Quando o presidente Biden e outros defensores da geração eólica e solar falam, eles parecem acreditar que o desafio colocado é apenas uma questão de atualmente ter muita geração de combustível fóssil e pouca energia eólica e solar; e, portanto, realizar a transição para o “zero líquido” será uma simples questão de construir instalações eólicas e solares suficientes e fazer com que essas instalações substituam as atuais que usam combustíveis fósseis.

Eles estão completamente errados sobre isso.

A transição proposta para o “zero líquido” via energia eólica e solar não apenas não é fácil, mas é uma fantasia total. Provavelmente não pode ocorrer sem prejudicar drasticamente nossa economia, estilo de vida e segurança, e certamente não pode ocorrer em nada que se aproxime remotamente de um custo razoável. Em algum momento, a transição forçada em andamento... irá falhar e queimar.

[I] não importa se você constrói um milhão de turbinas eólicas e painéis solares, ou um bilhão, ou um trilhão. Em uma noite calma, eles ainda não produzirão nada e exigirão backup total de alguma outra fonte.

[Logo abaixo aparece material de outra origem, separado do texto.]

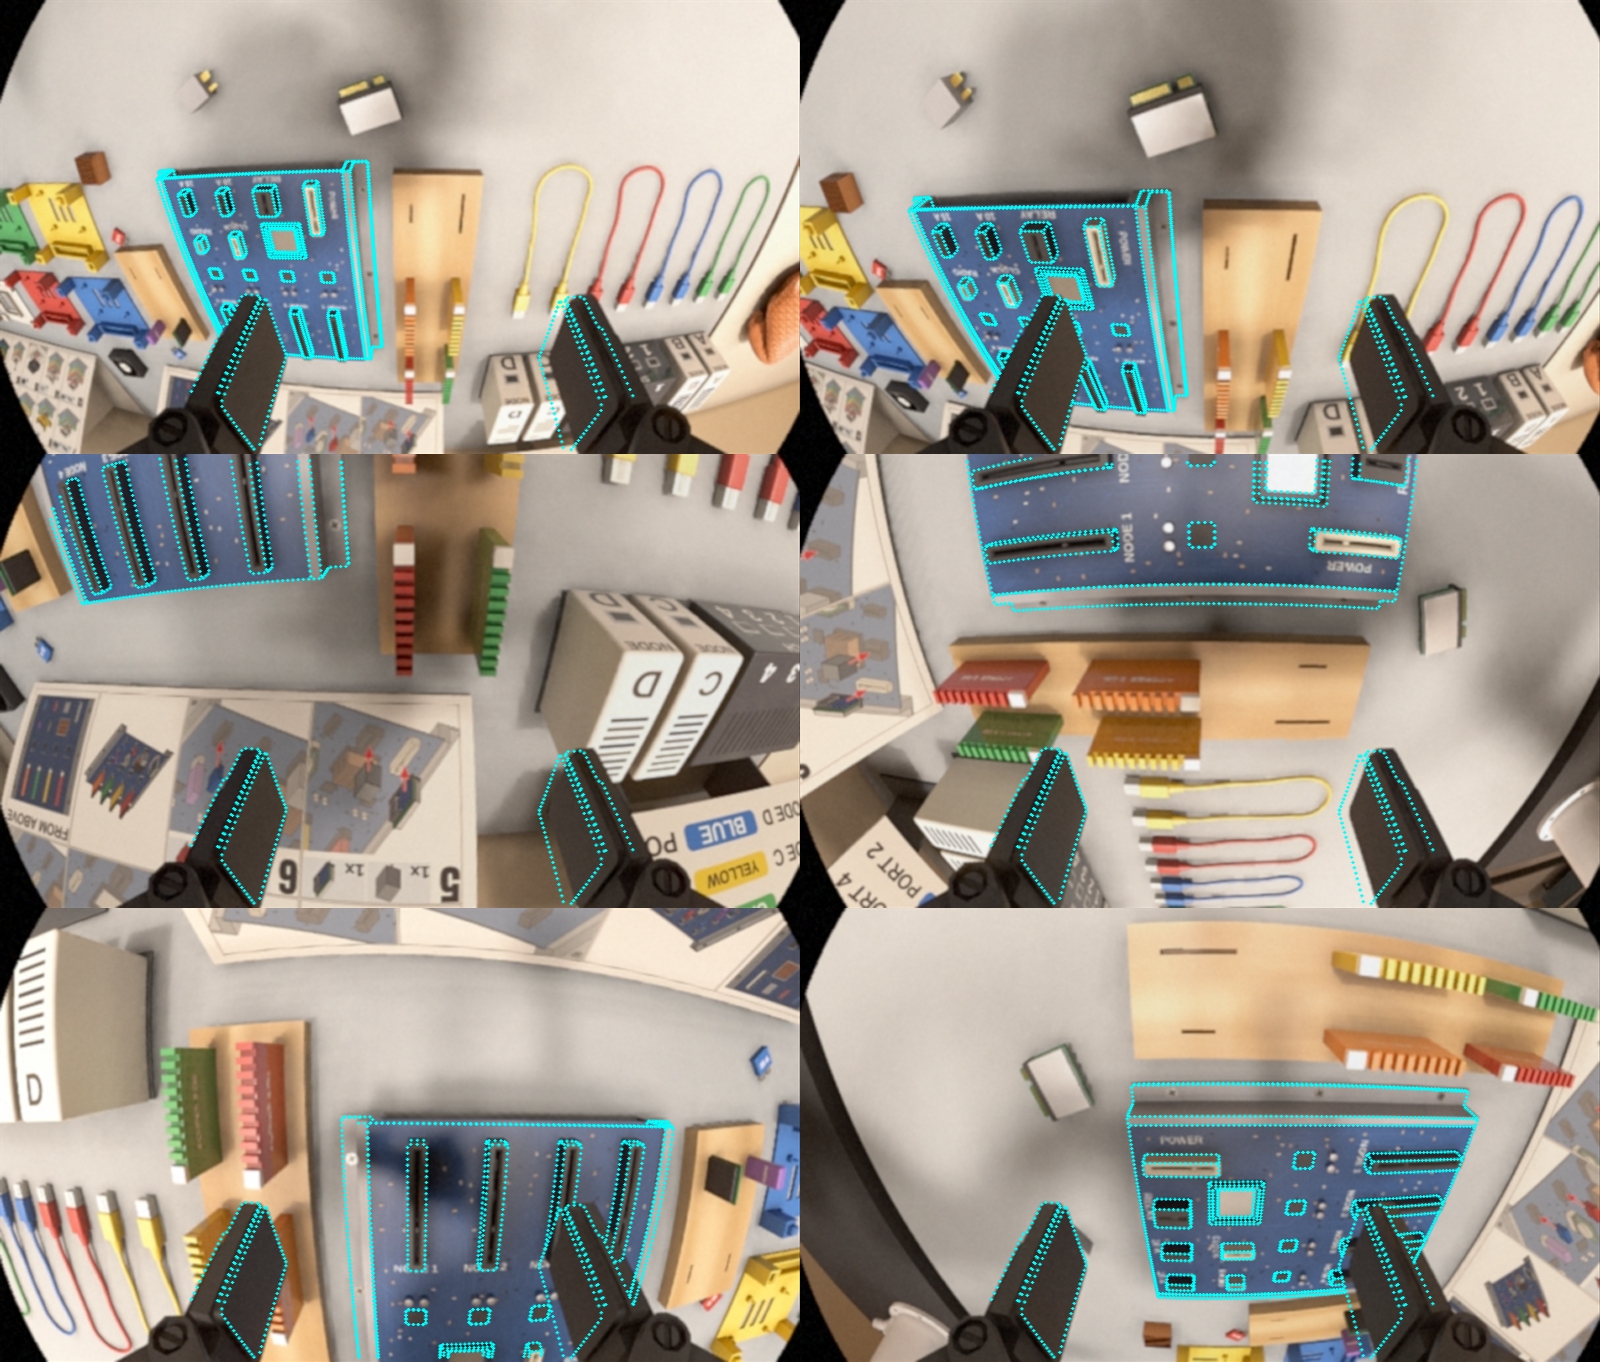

Se você propõe um sistema elétrico predominantemente eólico/solar, onde o backup de combustível fóssil é proibido, você deve, repito, abordar a questão do armazenamento de energia. Sem backup de combustível fóssil e com restrições nucleares e hidrelétricas, o armazenamento é a única opção restante. Quanto será necessário? Quanto vai custar? Quanto tempo a energia precisará permanecer armazenada antes de ser usada?

Deve haver estudos de engenharia altamente detalhados de como a transição pode ser realizada…. Mas o contrário é o caso. No momento atual, o governo está prestando pouca ou nenhuma atenção significativa ao problema de armazenamento de energia. Não há um plano de engenharia detalhado de como realizar a transição. Não há estudos detalhados apoiados pelo governo de quanto armazenamento será necessário, ou de qual tecnologia pode realizar o trabalho, ou de custo.

Fica pior:…. Ken Gregory calculou o custo de tal sistema em mais de US$ 100 trilhões, antes mesmo de chegar à questão de saber se existe tecnologia de bateria que pode armazenar essa quantidade de energia por meses a fio e depois descarregar a energia por meses adicionais. E mesmo com esse custo enorme, esse cálculo só se aplicava a atual níveis de consumo de eletricidade…. Para fins de comparação, todo o PIB dos EUA está atualmente em torno de US$ 22 trilhões por ano.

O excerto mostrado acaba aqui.